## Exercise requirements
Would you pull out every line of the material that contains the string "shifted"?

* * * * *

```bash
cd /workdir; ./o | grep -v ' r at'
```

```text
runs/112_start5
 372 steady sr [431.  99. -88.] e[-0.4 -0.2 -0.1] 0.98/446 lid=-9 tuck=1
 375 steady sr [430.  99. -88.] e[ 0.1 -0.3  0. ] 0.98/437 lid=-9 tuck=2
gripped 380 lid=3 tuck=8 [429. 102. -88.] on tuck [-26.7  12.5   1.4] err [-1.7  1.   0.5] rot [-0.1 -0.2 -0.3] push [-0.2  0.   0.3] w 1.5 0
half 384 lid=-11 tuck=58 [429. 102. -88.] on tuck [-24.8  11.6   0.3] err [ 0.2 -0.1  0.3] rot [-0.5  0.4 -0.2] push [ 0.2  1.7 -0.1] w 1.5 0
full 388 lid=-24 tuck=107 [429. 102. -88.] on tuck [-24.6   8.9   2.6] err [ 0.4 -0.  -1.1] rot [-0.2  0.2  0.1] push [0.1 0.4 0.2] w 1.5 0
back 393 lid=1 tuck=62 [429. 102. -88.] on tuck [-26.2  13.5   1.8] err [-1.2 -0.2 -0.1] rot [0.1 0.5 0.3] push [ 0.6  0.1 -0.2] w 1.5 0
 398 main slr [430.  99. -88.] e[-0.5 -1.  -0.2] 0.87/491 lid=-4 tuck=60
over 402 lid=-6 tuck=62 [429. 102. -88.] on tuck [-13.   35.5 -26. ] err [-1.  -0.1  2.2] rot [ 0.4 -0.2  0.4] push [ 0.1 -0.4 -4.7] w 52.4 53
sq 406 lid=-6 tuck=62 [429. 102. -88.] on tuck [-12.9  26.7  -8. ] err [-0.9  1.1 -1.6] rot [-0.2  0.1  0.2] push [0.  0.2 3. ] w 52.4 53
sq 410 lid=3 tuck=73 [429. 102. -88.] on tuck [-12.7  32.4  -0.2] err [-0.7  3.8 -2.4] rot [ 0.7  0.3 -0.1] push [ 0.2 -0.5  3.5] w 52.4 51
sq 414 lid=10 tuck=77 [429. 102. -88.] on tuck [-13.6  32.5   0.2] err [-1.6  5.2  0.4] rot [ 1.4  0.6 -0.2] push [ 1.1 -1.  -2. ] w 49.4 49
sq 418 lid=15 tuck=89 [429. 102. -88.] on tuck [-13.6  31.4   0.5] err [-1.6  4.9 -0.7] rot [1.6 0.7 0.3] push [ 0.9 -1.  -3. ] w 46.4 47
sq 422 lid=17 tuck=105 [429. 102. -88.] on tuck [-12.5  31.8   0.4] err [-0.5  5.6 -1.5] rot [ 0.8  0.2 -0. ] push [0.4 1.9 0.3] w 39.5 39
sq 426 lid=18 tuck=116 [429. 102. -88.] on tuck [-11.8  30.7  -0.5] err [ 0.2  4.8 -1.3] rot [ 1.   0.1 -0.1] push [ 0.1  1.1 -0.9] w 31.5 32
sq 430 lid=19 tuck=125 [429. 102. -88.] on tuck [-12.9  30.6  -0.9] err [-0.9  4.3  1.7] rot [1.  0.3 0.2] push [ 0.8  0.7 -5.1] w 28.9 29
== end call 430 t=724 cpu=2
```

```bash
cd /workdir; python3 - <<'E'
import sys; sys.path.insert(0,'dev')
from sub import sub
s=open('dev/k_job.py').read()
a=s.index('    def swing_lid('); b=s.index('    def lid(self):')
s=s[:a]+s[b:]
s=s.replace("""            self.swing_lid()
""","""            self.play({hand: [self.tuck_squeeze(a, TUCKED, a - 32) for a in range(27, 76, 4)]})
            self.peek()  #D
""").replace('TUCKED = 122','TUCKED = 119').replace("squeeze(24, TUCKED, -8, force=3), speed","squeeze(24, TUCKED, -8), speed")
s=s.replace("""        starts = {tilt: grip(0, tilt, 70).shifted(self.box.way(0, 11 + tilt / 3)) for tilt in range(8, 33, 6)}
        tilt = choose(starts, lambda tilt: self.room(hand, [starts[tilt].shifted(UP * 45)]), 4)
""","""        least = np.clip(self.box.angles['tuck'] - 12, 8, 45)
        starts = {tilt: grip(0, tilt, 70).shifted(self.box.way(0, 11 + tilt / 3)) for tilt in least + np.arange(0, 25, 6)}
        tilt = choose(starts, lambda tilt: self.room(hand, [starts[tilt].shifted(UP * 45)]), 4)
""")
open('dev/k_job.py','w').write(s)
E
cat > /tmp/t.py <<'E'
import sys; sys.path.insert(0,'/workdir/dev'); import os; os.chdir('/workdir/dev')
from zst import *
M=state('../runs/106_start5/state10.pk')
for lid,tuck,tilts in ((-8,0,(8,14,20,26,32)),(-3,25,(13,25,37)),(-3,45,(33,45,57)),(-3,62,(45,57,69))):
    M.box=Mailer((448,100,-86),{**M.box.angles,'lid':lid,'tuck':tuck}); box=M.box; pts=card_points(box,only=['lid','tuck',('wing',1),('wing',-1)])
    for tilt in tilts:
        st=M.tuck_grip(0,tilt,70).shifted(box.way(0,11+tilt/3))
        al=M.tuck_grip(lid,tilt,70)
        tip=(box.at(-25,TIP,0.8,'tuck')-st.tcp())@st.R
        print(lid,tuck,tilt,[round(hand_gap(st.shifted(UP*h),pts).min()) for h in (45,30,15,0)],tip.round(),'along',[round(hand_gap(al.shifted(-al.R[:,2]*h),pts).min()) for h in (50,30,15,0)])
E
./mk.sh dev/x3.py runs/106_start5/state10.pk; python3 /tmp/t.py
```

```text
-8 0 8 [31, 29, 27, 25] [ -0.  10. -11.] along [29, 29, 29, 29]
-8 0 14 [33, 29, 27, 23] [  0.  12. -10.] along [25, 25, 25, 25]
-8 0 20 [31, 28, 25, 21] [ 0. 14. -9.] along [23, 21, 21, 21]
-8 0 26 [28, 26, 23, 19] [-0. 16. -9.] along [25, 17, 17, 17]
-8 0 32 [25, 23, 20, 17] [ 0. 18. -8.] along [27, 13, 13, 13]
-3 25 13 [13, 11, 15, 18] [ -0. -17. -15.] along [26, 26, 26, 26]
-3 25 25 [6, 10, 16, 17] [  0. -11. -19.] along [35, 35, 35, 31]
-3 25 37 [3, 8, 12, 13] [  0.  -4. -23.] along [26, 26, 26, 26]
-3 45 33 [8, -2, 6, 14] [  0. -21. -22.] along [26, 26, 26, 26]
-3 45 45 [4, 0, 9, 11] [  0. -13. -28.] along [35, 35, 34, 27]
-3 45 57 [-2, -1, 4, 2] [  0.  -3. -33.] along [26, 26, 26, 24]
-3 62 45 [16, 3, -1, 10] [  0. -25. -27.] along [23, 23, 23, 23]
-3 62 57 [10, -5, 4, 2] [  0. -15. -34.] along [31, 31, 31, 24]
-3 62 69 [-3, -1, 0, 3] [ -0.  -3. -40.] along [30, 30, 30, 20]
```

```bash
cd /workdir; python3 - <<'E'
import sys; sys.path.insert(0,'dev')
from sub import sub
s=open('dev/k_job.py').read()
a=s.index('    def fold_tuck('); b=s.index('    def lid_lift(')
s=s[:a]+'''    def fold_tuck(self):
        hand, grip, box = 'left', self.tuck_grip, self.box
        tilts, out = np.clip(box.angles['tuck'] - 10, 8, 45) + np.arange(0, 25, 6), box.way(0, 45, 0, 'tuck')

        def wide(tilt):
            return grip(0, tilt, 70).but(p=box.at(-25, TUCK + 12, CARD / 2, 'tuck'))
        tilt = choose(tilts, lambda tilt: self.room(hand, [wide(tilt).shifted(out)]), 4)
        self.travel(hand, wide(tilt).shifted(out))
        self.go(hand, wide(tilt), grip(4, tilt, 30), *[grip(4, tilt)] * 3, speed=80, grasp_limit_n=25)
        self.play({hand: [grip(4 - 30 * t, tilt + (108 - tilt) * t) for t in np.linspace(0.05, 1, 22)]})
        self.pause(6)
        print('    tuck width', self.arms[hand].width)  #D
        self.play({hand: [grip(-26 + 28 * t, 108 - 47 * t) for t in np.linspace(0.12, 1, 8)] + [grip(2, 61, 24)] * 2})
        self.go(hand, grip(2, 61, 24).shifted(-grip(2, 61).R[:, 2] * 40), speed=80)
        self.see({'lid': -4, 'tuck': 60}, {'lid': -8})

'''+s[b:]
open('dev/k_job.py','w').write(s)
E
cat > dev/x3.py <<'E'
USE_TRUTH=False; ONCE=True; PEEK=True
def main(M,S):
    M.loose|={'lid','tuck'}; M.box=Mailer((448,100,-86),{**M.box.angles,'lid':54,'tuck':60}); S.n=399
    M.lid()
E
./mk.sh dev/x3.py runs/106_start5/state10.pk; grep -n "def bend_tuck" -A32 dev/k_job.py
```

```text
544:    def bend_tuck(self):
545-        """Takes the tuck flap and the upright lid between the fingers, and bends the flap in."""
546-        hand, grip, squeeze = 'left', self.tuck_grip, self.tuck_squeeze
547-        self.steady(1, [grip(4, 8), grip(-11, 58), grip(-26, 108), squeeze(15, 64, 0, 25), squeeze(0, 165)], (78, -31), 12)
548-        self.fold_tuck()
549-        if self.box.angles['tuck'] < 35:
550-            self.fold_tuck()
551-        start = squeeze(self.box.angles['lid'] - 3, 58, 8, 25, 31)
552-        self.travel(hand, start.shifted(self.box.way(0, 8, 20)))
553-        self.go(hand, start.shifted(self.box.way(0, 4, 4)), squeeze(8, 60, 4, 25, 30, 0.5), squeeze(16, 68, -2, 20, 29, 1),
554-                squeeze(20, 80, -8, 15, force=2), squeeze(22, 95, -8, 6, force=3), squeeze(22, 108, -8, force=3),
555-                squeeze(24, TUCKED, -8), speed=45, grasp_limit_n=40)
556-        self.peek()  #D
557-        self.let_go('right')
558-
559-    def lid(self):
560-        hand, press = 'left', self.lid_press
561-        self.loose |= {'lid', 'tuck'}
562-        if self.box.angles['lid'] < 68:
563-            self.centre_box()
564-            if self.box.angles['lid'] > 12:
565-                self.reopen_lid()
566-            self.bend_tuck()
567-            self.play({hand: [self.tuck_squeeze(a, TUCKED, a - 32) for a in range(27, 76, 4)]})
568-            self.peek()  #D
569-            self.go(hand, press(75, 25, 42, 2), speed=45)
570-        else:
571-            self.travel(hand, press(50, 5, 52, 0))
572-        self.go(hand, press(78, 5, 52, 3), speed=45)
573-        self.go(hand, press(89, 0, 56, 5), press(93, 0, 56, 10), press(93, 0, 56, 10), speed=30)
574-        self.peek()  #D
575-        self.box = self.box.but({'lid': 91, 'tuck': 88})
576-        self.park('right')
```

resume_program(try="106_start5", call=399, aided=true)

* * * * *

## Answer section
s=s.replace("""        starts = {tilt: grip(0, tilt, 70).shifted(self.box.way(0, 11 + tilt / 3)) for tilt in range(8, 33, 6)}
        tilt = choose(starts, lambda tilt: self.room(hand, [starts[tilt].shifted(UP * 45)]), 4)
        starts = {tilt: grip(0, tilt, 70).shifted(self.box.way(0, 11 + tilt / 3)) for tilt in least + np.arange(0, 25, 6)}
        tilt = choose(starts, lambda tilt: self.room(hand, [starts[tilt].shifted(UP * 45)]), 4)
        st=M.tuck_grip(0,tilt,70).shifted(box.way(0,11+tilt/3))
        print(lid,tuck,tilt,[round(hand_gap(st.shifted(UP*h),pts).min()) for h in (45,30,15,0)],tip.round(),'along',[round(hand_gap(al.shifted(-al.R[:,2]*h),pts).min()) for h in (50,30,15,0)])
        tilt = choose(tilts, lambda tilt: self.room(hand, [wide(tilt).shifted(out)]), 4)
        self.travel(hand, wide(tilt).shifted(out))
        self.go(hand, grip(2, 61, 24).shifted(-grip(2, 61).R[:, 2] * 40), speed=80)
552-        self.travel(hand, start.shifted(self.box.way(0, 8, 20)))
553-        self.go(hand, start.shifted(self.box.way(0, 4, 4)), squeeze(8, 60, 4, 25, 30, 0.5), squeeze(16, 68, -2, 20, 29, 1),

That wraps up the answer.